8 years 4 months ago
No Melissa, what it means is that the refusal to look to the experience of relevant parties (ie, gay and lesbian Christians) in determining how those human beings may flourish and instead looking to those who know nothing of their lives is an arrogance. So it says nothing of your experience speaking for your life. It says something of your experience speaking for the lives of others who are different than you.
And it doesn't mean that purity is a bad thing. But purity is relative to contexts, e.g., sexual monogamy within a faithful marriage is considered the appropriate ''purity'' for married couples. It's different than the ''purity'' appropriate to a young person dating. So I agree with you that purity is appropriate for Christians. 
As far as natural law is concerned, it's not a fixed concept like some would have us believe.

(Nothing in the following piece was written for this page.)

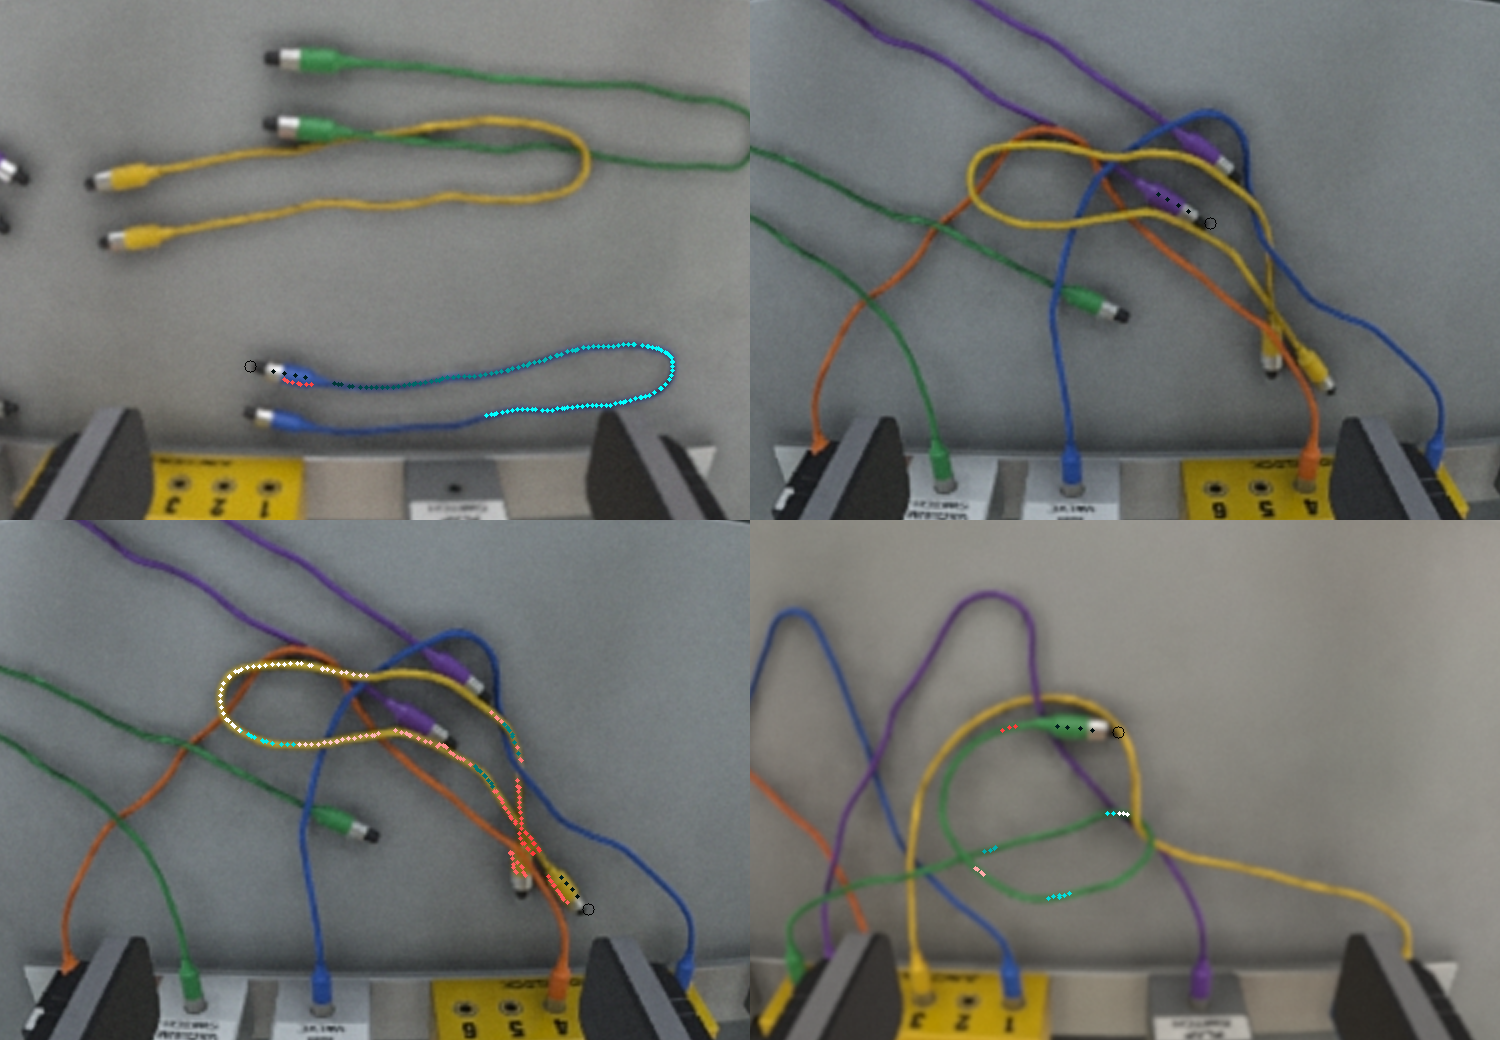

Aristotle, upon whose ideas of natural finality Thomas built his idea of natural law, said everything in nature had a purpose, and violations of nature were wrong. But he also accepted abortions for eugenic reasons and slavery for those not fit to be masters. Thomas believed it was right to execute infidels for the common good, and thought that slavery did not violate natural law. He also thought the Church could not follow Christ's exhortation to forgive 70 times 7 times. Oh, and masturbation and homosexuality were ''worse'' than rape and incest, because at least the latter followed right reason. And his ideas on sex were based on biological principles now known to be defunct (like the homuncular theory of fertilization). But Thomas's brilliance, however, was in realizing that the natural law could be changed by addition or subtraction when new knowledge or God's revelation made that evident.
My point is that experience-especially the experience of gay and lesbian Christians-may be telling us that the natural law is not as we once thought, just as has been the case with the many issues listed above (slavery, abortion, fertilization, etc.). But it takes an open heart, especially one turned toward Christ, as you say, to discern these things. It doesn't take intellectual absolutism.